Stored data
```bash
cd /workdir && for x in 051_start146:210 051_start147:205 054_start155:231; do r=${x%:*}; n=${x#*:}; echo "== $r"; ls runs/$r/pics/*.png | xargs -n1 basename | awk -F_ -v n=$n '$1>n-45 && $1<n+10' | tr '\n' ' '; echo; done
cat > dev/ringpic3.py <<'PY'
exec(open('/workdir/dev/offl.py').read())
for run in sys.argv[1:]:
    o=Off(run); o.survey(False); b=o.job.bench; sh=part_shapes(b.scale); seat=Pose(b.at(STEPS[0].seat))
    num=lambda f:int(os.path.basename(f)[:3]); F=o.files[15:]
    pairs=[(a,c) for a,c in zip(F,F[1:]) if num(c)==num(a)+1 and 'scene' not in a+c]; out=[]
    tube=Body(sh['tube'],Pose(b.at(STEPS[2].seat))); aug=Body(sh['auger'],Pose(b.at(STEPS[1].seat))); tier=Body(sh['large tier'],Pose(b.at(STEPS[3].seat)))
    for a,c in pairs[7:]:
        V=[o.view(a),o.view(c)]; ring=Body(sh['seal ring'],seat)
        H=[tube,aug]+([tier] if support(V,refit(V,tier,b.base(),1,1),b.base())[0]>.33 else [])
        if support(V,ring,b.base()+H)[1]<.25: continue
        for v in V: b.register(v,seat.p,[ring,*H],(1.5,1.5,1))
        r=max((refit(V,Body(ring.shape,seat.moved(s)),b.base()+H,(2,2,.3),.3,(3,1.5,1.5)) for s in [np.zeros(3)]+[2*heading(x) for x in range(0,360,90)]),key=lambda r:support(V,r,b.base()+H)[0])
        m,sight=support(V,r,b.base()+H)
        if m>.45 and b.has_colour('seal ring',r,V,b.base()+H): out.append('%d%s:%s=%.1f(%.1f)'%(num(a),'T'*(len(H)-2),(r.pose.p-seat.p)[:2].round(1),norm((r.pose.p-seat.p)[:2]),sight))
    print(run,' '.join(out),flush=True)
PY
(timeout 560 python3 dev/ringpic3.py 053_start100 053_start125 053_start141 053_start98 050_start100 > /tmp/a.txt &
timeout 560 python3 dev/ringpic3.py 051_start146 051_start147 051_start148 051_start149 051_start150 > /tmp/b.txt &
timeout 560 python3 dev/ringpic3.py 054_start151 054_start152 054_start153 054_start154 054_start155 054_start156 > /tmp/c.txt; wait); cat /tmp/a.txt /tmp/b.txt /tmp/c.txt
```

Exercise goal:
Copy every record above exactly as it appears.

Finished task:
```bash
cd /workdir && for x in 051_start146:210 051_start147:205 054_start155:231; do r=${x%:*}; n=${x#*:}; echo "== $r"; ls runs/$r/pics/*.png | xargs -n1 basename | awk -F_ -v n=$n '$1>n-45 && $1<n+10' | tr '\n' ' '; echo; done
cat > dev/ringpic3.py <<'PY'
exec(open('/workdir/dev/offl.py').read())
for run in sys.argv[1:]:
    o=Off(run); o.survey(False); b=o.job.bench; sh=part_shapes(b.scale); seat=Pose(b.at(STEPS[0].seat))
    num=lambda f:int(os.path.basename(f)[:3]); F=o.files[15:]
    pairs=[(a,c) for a,c in zip(F,F[1:]) if num(c)==num(a)+1 and 'scene' not in a+c]; out=[]
    tube=Body(sh['tube'],Pose(b.at(STEPS[2].seat))); aug=Body(sh['auger'],Pose(b.at(STEPS[1].seat))); tier=Body(sh['large tier'],Pose(b.at(STEPS[3].seat)))
    for a,c in pairs[7:]:
        V=[o.view(a),o.view(c)]; ring=Body(sh['seal ring'],seat)
        H=[tube,aug]+([tier] if support(V,refit(V,tier,b.base(),1,1),b.base())[0]>.33 else [])
        if support(V,ring,b.base()+H)[1]<.25: continue
        for v in V: b.register(v,seat.p,[ring,*H],(1.5,1.5,1))
        r=max((refit(V,Body(ring.shape,seat.moved(s)),b.base()+H,(2,2,.3),.3,(3,1.5,1.5)) for s in [np.zeros(3)]+[2*heading(x) for x in range(0,360,90)]),key=lambda r:support(V,r,b.base()+H)[0])
        m,sight=support(V,r,b.base()+H)
        if m>.45 and b.has_colour('seal ring',r,V,b.base()+H): out.append('%d%s:%s=%.1f(%.1f)'%(num(a),'T'*(len(H)-2),(r.pose.p-seat.p)[:2].round(1),norm((r.pose.p-seat.p)[:2]),sight))
    print(run,' '.join(out),flush=True)
PY
(timeout 560 python3 dev/ringpic3.py 053_start100 053_start125 053_start141 053_start98 050_start100 > /tmp/a.txt &
timeout 560 python3 dev/ringpic3.py 051_start146 051_start147 051_start148 051_start149 051_start150 > /tmp/b.txt &
timeout 560 python3 dev/ringpic3.py 054_start151 054_start152 054_start153 054_start154 054_start155 054_start156 > /tmp/c.txt; wait); cat /tmp/a.txt /tmp/b.txt /tmp/c.txt
```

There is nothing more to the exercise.